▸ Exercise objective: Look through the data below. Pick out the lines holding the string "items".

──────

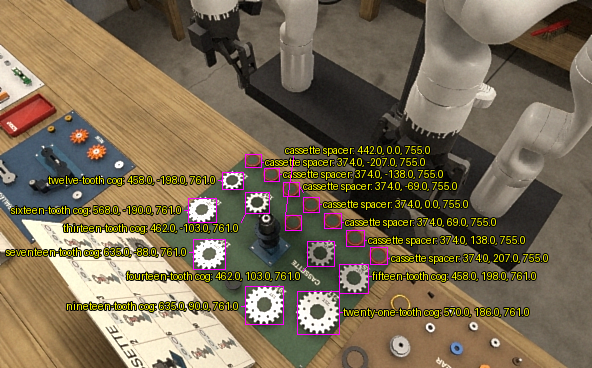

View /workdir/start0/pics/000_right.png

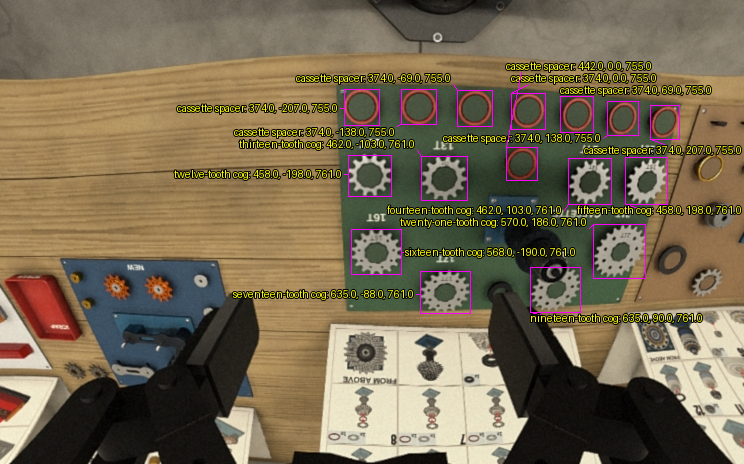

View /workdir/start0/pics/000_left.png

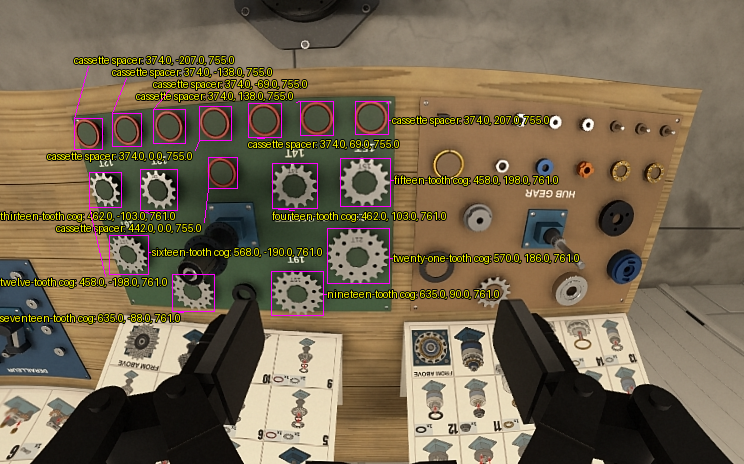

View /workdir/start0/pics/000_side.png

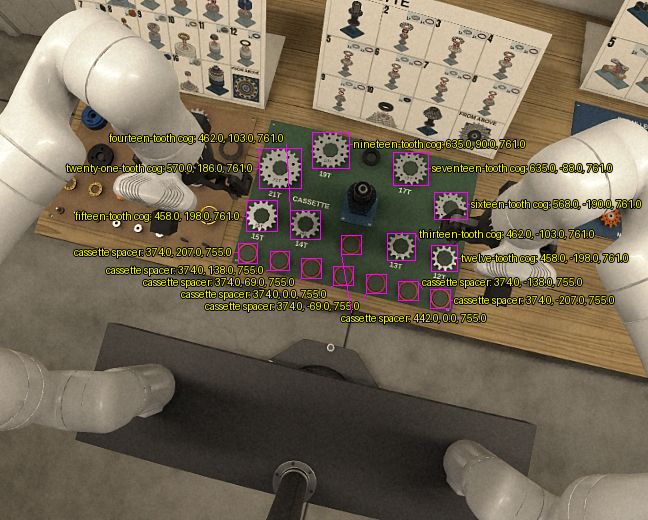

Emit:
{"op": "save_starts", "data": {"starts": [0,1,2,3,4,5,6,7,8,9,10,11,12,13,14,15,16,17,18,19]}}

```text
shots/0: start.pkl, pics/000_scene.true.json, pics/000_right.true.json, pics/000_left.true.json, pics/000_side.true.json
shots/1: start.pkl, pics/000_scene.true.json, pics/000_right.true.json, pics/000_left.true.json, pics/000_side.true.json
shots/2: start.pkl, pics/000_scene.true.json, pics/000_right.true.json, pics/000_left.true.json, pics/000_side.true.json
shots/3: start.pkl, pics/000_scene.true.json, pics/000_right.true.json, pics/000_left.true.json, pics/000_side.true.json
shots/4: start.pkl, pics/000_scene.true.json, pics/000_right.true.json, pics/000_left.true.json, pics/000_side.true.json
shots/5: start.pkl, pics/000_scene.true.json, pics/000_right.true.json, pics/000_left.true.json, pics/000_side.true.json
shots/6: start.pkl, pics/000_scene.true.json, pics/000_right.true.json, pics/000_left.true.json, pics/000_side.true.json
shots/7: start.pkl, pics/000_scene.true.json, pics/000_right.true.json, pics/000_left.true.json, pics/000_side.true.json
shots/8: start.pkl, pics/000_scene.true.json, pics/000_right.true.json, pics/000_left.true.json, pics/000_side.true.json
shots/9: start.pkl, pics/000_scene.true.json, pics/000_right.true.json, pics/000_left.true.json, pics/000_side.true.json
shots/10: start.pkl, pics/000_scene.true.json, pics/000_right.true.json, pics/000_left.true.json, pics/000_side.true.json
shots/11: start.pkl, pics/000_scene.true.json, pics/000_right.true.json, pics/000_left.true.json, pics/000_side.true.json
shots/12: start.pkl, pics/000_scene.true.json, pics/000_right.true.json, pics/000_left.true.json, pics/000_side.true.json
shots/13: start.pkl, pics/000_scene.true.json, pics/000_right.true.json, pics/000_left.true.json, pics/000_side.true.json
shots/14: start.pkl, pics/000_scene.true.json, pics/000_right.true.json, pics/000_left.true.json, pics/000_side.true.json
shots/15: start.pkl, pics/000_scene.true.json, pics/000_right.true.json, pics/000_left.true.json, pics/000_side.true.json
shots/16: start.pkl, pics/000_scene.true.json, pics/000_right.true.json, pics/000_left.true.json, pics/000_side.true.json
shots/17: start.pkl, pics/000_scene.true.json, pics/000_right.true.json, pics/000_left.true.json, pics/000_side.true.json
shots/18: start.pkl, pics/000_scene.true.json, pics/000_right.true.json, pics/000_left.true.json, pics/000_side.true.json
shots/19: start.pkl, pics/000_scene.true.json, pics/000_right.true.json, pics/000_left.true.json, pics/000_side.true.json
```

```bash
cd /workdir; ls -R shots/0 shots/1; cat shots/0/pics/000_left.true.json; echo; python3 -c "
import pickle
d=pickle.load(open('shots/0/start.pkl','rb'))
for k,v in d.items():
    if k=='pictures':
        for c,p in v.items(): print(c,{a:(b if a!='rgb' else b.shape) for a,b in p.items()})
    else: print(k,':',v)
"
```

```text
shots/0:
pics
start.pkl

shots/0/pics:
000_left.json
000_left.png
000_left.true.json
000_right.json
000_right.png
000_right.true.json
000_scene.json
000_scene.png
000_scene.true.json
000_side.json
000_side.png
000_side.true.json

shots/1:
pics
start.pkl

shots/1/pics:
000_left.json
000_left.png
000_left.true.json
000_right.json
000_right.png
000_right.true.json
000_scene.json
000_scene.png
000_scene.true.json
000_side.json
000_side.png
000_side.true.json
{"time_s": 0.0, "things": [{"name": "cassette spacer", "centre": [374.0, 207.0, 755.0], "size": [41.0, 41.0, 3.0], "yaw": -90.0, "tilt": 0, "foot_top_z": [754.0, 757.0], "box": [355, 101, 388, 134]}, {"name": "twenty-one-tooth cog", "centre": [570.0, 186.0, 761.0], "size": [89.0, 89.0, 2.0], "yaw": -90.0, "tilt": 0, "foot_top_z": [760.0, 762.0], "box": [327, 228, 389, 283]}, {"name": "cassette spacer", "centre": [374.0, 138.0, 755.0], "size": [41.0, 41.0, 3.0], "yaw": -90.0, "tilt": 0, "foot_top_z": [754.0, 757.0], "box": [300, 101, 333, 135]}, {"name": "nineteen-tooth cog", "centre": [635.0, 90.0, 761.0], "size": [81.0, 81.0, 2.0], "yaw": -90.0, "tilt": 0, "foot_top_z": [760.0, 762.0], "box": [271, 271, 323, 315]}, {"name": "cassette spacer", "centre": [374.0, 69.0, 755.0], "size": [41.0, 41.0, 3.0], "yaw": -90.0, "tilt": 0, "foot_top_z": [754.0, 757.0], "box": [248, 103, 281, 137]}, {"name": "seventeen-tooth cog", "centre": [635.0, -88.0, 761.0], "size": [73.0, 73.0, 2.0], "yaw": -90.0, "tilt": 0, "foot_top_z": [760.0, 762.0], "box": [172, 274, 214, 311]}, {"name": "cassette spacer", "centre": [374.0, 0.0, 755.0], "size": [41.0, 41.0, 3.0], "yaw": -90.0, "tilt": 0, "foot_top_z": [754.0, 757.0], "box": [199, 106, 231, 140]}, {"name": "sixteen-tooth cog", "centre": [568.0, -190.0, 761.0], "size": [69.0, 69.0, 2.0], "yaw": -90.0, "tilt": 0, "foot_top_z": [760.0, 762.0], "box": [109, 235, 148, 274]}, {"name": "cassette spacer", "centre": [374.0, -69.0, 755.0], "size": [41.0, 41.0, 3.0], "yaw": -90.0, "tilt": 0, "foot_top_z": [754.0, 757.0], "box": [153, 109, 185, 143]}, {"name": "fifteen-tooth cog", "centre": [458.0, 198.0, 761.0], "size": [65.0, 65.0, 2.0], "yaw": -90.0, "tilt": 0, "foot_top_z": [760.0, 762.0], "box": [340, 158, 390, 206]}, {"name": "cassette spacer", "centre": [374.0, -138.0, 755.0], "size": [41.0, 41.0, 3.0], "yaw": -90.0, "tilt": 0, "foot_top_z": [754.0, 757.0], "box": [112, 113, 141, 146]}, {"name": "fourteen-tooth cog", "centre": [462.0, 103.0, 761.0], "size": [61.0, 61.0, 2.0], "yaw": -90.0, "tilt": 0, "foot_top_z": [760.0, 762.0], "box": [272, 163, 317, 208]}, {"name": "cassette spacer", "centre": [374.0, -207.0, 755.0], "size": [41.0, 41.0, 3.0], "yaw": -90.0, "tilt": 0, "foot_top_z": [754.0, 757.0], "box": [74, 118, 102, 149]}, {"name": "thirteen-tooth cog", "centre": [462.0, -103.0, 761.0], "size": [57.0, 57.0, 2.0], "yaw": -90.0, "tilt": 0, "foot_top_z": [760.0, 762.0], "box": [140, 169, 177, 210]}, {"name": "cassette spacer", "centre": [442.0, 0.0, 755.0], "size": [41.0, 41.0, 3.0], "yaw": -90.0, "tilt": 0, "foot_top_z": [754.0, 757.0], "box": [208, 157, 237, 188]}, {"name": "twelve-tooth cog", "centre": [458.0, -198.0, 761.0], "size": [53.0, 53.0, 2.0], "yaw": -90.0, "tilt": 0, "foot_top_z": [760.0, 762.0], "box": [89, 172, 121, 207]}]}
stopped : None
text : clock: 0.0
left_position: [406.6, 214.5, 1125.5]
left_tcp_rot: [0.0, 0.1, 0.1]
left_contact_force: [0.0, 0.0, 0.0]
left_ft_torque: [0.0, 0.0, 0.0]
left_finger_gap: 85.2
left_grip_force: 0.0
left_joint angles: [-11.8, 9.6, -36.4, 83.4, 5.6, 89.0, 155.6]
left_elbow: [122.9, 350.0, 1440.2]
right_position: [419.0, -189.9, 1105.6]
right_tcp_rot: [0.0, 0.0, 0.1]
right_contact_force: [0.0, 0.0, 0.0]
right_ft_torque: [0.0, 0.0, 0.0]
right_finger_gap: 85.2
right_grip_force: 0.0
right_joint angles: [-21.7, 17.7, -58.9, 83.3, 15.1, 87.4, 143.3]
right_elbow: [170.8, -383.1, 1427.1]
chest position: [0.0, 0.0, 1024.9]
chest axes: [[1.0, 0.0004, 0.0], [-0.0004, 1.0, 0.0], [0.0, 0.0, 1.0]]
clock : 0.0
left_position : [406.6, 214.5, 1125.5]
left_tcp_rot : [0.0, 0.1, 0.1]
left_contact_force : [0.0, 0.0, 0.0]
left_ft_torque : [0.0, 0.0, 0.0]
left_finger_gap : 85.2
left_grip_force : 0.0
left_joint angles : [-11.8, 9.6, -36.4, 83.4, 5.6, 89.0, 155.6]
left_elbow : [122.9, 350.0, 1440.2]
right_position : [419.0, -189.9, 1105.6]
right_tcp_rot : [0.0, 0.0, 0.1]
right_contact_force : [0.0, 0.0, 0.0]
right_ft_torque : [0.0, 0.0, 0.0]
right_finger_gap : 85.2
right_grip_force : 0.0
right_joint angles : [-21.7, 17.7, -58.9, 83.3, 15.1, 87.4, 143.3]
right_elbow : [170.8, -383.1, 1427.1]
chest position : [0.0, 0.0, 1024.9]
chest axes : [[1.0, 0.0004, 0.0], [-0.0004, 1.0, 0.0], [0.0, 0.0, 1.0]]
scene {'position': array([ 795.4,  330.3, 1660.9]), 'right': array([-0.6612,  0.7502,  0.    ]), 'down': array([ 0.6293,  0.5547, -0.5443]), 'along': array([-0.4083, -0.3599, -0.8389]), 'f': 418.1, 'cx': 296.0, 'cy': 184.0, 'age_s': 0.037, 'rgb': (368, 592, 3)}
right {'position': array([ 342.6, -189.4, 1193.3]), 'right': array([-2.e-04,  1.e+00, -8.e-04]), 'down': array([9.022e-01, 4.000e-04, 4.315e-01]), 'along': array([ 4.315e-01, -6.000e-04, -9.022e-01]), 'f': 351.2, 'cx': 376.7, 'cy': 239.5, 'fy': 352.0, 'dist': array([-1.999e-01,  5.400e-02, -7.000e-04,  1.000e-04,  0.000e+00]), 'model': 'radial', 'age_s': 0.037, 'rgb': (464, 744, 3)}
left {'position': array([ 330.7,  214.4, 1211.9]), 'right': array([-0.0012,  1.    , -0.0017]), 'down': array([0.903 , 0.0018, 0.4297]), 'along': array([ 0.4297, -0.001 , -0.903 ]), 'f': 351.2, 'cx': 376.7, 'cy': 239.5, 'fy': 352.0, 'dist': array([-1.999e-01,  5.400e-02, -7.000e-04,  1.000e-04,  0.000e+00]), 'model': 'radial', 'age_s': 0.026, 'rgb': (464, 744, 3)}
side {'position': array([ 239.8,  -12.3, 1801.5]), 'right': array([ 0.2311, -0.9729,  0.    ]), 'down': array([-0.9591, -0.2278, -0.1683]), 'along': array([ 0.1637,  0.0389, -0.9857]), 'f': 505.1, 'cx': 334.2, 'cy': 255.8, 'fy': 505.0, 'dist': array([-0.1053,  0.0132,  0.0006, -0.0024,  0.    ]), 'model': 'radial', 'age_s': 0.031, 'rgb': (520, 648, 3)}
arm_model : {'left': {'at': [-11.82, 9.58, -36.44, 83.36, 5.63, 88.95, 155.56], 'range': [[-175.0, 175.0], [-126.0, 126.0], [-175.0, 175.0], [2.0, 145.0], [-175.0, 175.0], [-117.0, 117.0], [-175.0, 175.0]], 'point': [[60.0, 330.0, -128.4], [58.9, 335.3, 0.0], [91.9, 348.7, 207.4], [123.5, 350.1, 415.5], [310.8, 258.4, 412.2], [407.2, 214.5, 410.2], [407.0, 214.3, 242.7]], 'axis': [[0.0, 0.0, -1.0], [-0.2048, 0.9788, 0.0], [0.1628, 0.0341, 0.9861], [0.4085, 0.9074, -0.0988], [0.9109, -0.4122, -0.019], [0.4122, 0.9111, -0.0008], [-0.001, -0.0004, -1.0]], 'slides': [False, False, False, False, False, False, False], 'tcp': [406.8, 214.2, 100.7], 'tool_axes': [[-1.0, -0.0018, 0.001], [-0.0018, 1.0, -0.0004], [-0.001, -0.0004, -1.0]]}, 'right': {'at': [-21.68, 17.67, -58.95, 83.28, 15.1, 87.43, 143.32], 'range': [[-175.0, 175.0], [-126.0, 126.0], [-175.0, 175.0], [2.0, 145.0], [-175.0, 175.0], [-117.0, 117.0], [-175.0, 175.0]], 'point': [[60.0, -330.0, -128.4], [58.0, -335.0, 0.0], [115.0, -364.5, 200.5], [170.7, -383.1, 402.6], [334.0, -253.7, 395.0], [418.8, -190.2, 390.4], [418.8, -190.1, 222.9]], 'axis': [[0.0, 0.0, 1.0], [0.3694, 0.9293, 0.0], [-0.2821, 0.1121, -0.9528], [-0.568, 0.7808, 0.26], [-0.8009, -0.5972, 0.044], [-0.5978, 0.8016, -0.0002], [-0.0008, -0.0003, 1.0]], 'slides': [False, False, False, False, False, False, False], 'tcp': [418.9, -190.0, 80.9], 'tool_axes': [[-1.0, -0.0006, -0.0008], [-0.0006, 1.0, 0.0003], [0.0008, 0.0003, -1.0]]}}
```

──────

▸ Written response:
for k,v in d.items():
        for c,p in v.items(): print(c,{a:(b if a!='rgb' else b.shape) for a,b in p.items()})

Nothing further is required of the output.